Se puede observar en la tabla que existe una buena correspondencia lineal entre los 2 métodos utilizados: los datos obtenidos por HPLC para el total de los metabolitos oxidativos en la orina AFM1 y AFP1 y AFB1 y los aductos AFB-N7-Gua en orina, en comparación con los resultados obtenidos por ELISA que mostraron un coeficiente de correlación de 0,95 y un valor de r2 de 0,90. Sin embargo, la detección de AF por ELISA fue más sensible que la de HPLC.

Discusión

Al realizar la comparación entre los grupos de enfermos de origen viral (HBV, HCV y CHV) y el resto (CHA, IR, ECNH y S) la diferencia fue altamente significativa de P < 0,0002. De aquí se concluye que hay una coincidencia entre la presencia de los virus y de AF. Se obtuvieron resultados interesantes y significativos al comparar la presencia de aflatoxinas en los grupos de riesgo y controles en una población como la de México, en donde existe una alta incidencia de cirrosis, que no siempre esta asociada con alcoholismo y pudiera estar relacionada con la AF. Aunque la alimentación básica del mexicano es el maíz, también consume mucho arroz uno de los alimentos más susceptibles a la contaminación por esta micotoxina.9,10

La determinación AFB1 libre refleja exposiciones previas de 24 a 48 horas, en tanto los metabolitos AFM1 y AFP1 indican medidas de detoxificación metabólica. Cuando se complementan con la detección de aductos de ADN (AFB1-N7-Gua) en orina, muestran la exposición crónica y la tasa de recuperación del ADN de AF fijadas años atrás. La determinación de estos marcadores facilita grandemente las investigaciones en lo relacionado al papel que juegan las aflatoxinas en las enfermedades hepáticas virales.6-8 Estos resultados coinciden con los obtenidos por Groopman y colbs,6 lo que sugiere la importancia de las aflatoxinas como agente etiológico del cáncer hepático primario. Además el aducto AFB-N7-Gua en orina humana, puede ser buen biomarcador molecular del riesgo de daño por AF.5-10

El continuar realizando estudios complementarios con los aductos de ADN como un marcador de exposiciones crónicas, permitirá seleccionar en un futuro una cohorte en la que puedan repetirse las determinaciones de aflatoxina en orina en forma periódica y suministrar datos útiles acerca de la etiología de estas enfermedades.

Summary

Aflotoxin Bl is among the most potent known carcinogens. The presence of this toxine seems to be more frequent in the urine of persons that have suffered from hepatitis B virus infections. A group of 210 patients from the "Salvador Zubiran" Institute of Nutrition, in Mexico, with diagnosis of chronic hepatitis B and C, and viral and alcoholic cirrhosis was studied. Control groups were also included in the study. Urine samples were processed and purified with affinity columns and quantified by ELISA and HPLC. The results revealed that the highest level of aflotoxins obtained corresponded to groups at risk for chronic hepatitis B (50%) followed by those of cirrhosis (26 %) and, finally, by that of hepatitis C (l6.6 %). These results support the validity of the aflatoxin-DNA adducts as a good biomarker of the expression of this carcinogenic and its importance in relation to the studied liver diseases.

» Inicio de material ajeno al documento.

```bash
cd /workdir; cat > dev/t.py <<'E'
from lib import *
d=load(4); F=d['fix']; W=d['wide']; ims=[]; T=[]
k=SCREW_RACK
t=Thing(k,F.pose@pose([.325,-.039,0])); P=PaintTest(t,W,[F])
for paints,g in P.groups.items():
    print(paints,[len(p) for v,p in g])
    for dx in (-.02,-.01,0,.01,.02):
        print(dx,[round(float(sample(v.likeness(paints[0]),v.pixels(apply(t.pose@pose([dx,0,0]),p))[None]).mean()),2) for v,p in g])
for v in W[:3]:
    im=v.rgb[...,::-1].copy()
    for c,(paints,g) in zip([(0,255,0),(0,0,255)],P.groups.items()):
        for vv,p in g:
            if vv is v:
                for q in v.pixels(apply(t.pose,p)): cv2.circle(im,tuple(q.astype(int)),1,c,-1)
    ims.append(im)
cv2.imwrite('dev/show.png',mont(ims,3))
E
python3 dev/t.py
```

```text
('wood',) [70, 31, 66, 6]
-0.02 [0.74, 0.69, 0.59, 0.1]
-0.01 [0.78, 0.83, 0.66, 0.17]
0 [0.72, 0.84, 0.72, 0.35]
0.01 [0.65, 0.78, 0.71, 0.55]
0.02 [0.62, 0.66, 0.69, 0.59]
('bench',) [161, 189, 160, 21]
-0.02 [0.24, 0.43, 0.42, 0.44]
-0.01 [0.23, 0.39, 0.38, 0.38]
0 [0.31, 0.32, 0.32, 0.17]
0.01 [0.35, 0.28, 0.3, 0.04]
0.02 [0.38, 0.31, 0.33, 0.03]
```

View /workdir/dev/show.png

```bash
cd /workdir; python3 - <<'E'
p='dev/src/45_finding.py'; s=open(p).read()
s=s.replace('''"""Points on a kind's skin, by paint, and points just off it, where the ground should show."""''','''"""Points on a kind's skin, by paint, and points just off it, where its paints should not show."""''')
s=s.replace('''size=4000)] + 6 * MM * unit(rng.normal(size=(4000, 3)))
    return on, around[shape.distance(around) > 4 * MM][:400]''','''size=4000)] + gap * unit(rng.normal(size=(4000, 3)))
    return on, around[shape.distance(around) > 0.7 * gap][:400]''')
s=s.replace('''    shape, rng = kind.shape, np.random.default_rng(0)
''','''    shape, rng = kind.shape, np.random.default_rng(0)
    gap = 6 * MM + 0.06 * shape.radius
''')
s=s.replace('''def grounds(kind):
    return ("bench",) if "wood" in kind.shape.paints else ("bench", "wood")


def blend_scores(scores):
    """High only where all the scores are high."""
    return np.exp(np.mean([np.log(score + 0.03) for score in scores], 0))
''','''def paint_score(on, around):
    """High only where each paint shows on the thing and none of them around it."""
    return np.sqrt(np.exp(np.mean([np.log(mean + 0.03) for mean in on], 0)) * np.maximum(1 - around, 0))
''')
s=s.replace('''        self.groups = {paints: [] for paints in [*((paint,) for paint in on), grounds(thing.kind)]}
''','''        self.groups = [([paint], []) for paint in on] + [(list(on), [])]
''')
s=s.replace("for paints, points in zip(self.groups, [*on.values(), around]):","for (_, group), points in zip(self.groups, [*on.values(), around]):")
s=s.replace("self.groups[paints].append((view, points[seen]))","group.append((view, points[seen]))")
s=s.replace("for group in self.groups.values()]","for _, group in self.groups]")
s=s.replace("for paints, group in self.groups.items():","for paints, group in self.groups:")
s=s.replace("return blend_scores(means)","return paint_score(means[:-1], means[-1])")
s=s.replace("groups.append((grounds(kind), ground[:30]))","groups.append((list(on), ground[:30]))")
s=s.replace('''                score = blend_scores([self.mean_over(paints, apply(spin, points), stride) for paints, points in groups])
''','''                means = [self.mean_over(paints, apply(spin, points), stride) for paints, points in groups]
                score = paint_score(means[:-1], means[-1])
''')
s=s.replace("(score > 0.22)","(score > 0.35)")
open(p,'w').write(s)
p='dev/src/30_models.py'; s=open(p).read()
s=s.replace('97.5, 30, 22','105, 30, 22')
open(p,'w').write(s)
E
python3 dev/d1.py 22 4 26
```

Subject headings: DNA ADDUCTS/urine; AFLOTOXIN Bl/urine; LIVER DISEASES/urine; LIVER NEOPLASMS/prevention and control. 

Referencias bibliográficas

  1. Wanag, Gropman JD. DNA damage by mycotoxins. Mutat Res 1999;424(1-2):167-81.
  2. Yu MW, Chiang YC, Lien JP, Chen CJ. Plasma antioxidant vitamins, chronic hepatitis B virus infection and urinary aflatoxin B1-DNA adducts in healthy males. Carcinogenesis 1997;18(6):1189-94.
  3. Sheu JC. Molecular mechanism of hepatocarcino-genesis. J Gastroenterol Hepatol 1997;12(9-10):5309-5313.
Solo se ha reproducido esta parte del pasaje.